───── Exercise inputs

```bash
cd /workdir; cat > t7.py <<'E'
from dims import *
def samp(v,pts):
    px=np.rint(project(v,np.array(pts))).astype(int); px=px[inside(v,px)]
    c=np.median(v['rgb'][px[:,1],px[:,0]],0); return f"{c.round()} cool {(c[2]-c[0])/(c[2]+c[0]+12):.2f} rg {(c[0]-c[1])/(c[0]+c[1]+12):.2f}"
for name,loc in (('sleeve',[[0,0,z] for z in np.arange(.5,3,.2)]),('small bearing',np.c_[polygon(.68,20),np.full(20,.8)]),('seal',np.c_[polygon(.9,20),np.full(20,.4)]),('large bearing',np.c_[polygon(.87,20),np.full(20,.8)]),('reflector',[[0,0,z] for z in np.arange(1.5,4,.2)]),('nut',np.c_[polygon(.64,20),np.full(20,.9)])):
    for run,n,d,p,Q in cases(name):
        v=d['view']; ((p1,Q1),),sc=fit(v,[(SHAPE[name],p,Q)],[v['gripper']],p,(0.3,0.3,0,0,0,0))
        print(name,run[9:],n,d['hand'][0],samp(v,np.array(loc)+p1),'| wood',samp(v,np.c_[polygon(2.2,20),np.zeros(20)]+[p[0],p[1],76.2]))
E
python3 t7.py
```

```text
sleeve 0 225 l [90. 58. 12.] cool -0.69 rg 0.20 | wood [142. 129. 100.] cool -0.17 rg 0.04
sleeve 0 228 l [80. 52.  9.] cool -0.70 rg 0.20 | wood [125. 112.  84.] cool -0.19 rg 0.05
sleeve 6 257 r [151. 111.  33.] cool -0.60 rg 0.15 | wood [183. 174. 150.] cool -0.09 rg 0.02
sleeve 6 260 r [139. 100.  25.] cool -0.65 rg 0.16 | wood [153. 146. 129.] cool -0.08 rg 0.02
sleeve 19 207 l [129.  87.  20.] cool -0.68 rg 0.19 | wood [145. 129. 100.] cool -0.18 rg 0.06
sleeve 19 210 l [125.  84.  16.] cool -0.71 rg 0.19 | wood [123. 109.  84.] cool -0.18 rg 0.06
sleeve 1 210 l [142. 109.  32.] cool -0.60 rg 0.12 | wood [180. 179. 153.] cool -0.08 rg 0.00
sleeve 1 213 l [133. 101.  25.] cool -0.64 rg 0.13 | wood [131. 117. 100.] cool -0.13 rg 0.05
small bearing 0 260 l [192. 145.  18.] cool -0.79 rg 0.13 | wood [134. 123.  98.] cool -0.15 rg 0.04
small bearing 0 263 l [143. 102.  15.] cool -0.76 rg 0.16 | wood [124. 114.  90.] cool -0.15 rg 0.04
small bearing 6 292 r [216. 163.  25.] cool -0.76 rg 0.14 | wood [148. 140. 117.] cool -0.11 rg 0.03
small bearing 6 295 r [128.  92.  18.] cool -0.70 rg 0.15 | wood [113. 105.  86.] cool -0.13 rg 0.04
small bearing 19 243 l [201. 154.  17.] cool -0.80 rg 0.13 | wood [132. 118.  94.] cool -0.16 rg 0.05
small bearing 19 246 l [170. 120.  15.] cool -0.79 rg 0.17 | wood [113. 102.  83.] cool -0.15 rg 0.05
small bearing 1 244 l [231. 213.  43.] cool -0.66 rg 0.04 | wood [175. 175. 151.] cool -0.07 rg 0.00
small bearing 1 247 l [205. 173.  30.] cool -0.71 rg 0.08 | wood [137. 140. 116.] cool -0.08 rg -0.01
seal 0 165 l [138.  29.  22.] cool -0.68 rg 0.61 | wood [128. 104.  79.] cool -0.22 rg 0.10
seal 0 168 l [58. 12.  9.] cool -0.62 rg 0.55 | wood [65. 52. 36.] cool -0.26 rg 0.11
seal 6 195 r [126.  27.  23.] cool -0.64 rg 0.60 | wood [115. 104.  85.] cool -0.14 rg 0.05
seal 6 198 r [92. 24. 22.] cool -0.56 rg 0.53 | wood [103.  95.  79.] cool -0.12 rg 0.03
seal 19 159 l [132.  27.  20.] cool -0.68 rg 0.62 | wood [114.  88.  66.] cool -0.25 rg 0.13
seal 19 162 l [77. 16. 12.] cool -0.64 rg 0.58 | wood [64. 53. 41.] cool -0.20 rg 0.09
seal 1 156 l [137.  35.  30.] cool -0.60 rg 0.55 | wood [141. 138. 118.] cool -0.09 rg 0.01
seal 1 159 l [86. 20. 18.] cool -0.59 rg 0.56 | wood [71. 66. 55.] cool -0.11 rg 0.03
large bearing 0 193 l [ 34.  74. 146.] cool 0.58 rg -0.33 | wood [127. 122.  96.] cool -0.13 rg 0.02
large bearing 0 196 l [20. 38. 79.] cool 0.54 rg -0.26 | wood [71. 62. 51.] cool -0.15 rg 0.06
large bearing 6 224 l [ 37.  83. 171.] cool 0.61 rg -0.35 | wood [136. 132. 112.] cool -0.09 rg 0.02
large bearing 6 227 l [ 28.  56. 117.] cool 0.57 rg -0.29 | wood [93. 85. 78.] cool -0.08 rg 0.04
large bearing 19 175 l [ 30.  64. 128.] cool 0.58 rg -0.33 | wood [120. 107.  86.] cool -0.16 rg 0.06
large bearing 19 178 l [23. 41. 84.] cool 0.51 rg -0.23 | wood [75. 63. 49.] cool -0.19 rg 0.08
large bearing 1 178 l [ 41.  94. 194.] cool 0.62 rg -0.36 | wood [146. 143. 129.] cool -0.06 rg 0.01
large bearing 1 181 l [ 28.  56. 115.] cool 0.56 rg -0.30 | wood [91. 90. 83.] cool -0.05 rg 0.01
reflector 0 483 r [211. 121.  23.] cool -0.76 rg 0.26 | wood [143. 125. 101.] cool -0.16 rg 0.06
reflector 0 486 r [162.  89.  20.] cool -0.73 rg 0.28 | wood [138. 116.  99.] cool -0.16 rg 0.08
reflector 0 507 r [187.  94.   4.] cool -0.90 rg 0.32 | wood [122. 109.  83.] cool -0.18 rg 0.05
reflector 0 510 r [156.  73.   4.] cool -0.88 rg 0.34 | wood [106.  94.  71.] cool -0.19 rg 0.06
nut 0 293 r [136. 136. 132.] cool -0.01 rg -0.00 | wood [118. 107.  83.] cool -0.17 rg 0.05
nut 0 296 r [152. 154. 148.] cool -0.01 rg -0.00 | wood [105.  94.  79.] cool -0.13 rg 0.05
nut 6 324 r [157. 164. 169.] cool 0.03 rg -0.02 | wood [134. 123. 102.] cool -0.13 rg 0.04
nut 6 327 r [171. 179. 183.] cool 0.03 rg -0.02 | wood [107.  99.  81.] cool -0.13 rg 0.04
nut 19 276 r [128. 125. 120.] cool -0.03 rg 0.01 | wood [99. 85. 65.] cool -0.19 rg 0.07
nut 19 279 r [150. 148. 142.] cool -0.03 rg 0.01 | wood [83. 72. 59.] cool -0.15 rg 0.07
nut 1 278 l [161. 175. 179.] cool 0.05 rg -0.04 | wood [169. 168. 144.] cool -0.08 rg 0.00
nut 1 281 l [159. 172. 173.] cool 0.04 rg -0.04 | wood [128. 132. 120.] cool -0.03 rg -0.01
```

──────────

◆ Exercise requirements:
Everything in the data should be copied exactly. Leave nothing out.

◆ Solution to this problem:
```bash
cd /workdir; cat > t7.py <<'E'
from dims import *
def samp(v,pts):
    px=np.rint(project(v,np.array(pts))).astype(int); px=px[inside(v,px)]
    c=np.median(v['rgb'][px[:,1],px[:,0]],0); return f"{c.round()} cool {(c[2]-c[0])/(c[2]+c[0]+12):.2f} rg {(c[0]-c[1])/(c[0]+c[1]+12):.2f}"
for name,loc in (('sleeve',[[0,0,z] for z in np.arange(.5,3,.2)]),('small bearing',np.c_[polygon(.68,20),np.full(20,.8)]),('seal',np.c_[polygon(.9,20),np.full(20,.4)]),('large bearing',np.c_[polygon(.87,20),np.full(20,.8)]),('reflector',[[0,0,z] for z in np.arange(1.5,4,.2)]),('nut',np.c_[polygon(.64,20),np.full(20,.9)])):
    for run,n,d,p,Q in cases(name):
        v=d['view']; ((p1,Q1),),sc=fit(v,[(SHAPE[name],p,Q)],[v['gripper']],p,(0.3,0.3,0,0,0,0))
        print(name,run[9:],n,d['hand'][0],samp(v,np.array(loc)+p1),'| wood',samp(v,np.c_[polygon(2.2,20),np.zeros(20)]+[p[0],p[1],76.2]))
E
python3 t7.py
```

```text
sleeve 0 225 l [90. 58. 12.] cool -0.69 rg 0.20 | wood [142. 129. 100.] cool -0.17 rg 0.04
sleeve 0 228 l [80. 52.  9.] cool -0.70 rg 0.20 | wood [125. 112.  84.] cool -0.19 rg 0.05
sleeve 6 257 r [151. 111.  33.] cool -0.60 rg 0.15 | wood [183. 174. 150.] cool -0.09 rg 0.02
sleeve 6 260 r [139. 100.  25.] cool -0.65 rg 0.16 | wood [153. 146. 129.] cool -0.08 rg 0.02
sleeve 19 207 l [129.  87.  20.] cool -0.68 rg 0.19 | wood [145. 129. 100.] cool -0.18 rg 0.06
sleeve 19 210 l [125.  84.  16.] cool -0.71 rg 0.19 | wood [123. 109.  84.] cool -0.18 rg 0.06
sleeve 1 210 l [142. 109.  32.] cool -0.60 rg 0.12 | wood [180. 179. 153.] cool -0.08 rg 0.00
sleeve 1 213 l [133. 101.  25.] cool -0.64 rg 0.13 | wood [131. 117. 100.] cool -0.13 rg 0.05
small bearing 0 260 l [192. 145.  18.] cool -0.79 rg 0.13 | wood [134. 123.  98.] cool -0.15 rg 0.04
small bearing 0 263 l [143. 102.  15.] cool -0.76 rg 0.16 | wood [124. 114.  90.] cool -0.15 rg 0.04
small bearing 6 292 r [216. 163.  25.] cool -0.76 rg 0.14 | wood [148. 140. 117.] cool -0.11 rg 0.03
small bearing 6 295 r [128.  92.  18.] cool -0.70 rg 0.15 | wood [113. 105.  86.] cool -0.13 rg 0.04
small bearing 19 243 l [201. 154.  17.] cool -0.80 rg 0.13 | wood [132. 118.  94.] cool -0.16 rg 0.05
small bearing 19 246 l [170. 120.  15.] cool -0.79 rg 0.17 | wood [113. 102.  83.] cool -0.15 rg 0.05
small bearing 1 244 l [231. 213.  43.] cool -0.66 rg 0.04 | wood [175. 175. 151.] cool -0.07 rg 0.00
small bearing 1 247 l [205. 173.  30.] cool -0.71 rg 0.08 | wood [137. 140. 116.] cool -0.08 rg -0.01
seal 0 165 l [138.  29.  22.] cool -0.68 rg 0.61 | wood [128. 104.  79.] cool -0.22 rg 0.10
seal 0 168 l [58. 12.  9.] cool -0.62 rg 0.55 | wood [65. 52. 36.] cool -0.26 rg 0.11
seal 6 195 r [126.  27.  23.] cool -0.64 rg 0.60 | wood [115. 104.  85.] cool -0.14 rg 0.05
seal 6 198 r [92. 24. 22.] cool -0.56 rg 0.53 | wood [103.  95.  79.] cool -0.12 rg 0.03
seal 19 159 l [132.  27.  20.] cool -0.68 rg 0.62 | wood [114.  88.  66.] cool -0.25 rg 0.13
seal 19 162 l [77. 16. 12.] cool -0.64 rg 0.58 | wood [64. 53. 41.] cool -0.20 rg 0.09
seal 1 156 l [137.  35.  30.] cool -0.60 rg 0.55 | wood [141. 138. 118.] cool -0.09 rg 0.01
seal 1 159 l [86. 20. 18.] cool -0.59 rg 0.56 | wood [71. 66. 55.] cool -0.11 rg 0.03
large bearing 0 193 l [ 34.  74. 146.] cool 0.58 rg -0.33 | wood [127. 122.  96.] cool -0.13 rg 0.02
large bearing 0 196 l [20. 38. 79.] cool 0.54 rg -0.26 | wood [71. 62. 51.] cool -0.15 rg 0.06
large bearing 6 224 l [ 37.  83. 171.] cool 0.61 rg -0.35 | wood [136. 132. 112.] cool -0.09 rg 0.02
large bearing 6 227 l [ 28.  56. 117.] cool 0.57 rg -0.29 | wood [93. 85. 78.] cool -0.08 rg 0.04
large bearing 19 175 l [ 30.  64. 128.] cool 0.58 rg -0.33 | wood [120. 107.  86.] cool -0.16 rg 0.06
large bearing 19 178 l [23. 41. 84.] cool 0.51 rg -0.23 | wood [75. 63. 49.] cool -0.19 rg 0.08
large bearing 1 178 l [ 41.  94. 194.] cool 0.62 rg -0.36 | wood [146. 143. 129.] cool -0.06 rg 0.01
large bearing 1 181 l [ 28.  56. 115.] cool 0.56 rg -0.30 | wood [91. 90. 83.] cool -0.05 rg 0.01
reflector 0 483 r [211. 121.  23.] cool -0.76 rg 0.26 | wood [143. 125. 101.] cool -0.16 rg 0.06
reflector 0 486 r [162.  89.  20.] cool -0.73 rg 0.28 | wood [138. 116.  99.] cool -0.16 rg 0.08
reflector 0 507 r [187.  94.   4.] cool -0.90 rg 0.32 | wood [122. 109.  83.] cool -0.18 rg 0.05
reflector 0 510 r [156.  73.   4.] cool -0.88 rg 0.34 | wood [106.  94.  71.] cool -0.19 rg 0.06
nut 0 293 r [136. 136. 132.] cool -0.01 rg -0.00 | wood [118. 107.  83.] cool -0.17 rg 0.05
nut 0 296 r [152. 154. 148.] cool -0.01 rg -0.00 | wood [105.  94.  79.] cool -0.13 rg 0.05
nut 6 324 r [157. 164. 169.] cool 0.03 rg -0.02 | wood [134. 123. 102.] cool -0.13 rg 0.04
nut 6 327 r [171. 179. 183.] cool 0.03 rg -0.02 | wood [107.  99.  81.] cool -0.13 rg 0.04
nut 19 276 r [128. 125. 120.] cool -0.03 rg 0.01 | wood [99. 85. 65.] cool -0.19 rg 0.07
nut 19 279 r [150. 148. 142.] cool -0.03 rg 0.01 | wood [83. 72. 59.] cool -0.15 rg 0.07
nut 1 278 l [161. 175. 179.] cool 0.05 rg -0.04 | wood [169. 168. 144.] cool -0.08 rg 0.00
nut 1 281 l [159. 172. 173.] cool 0.04 rg -0.04 | wood [128. 132. 120.] cool -0.03 rg -0.01
```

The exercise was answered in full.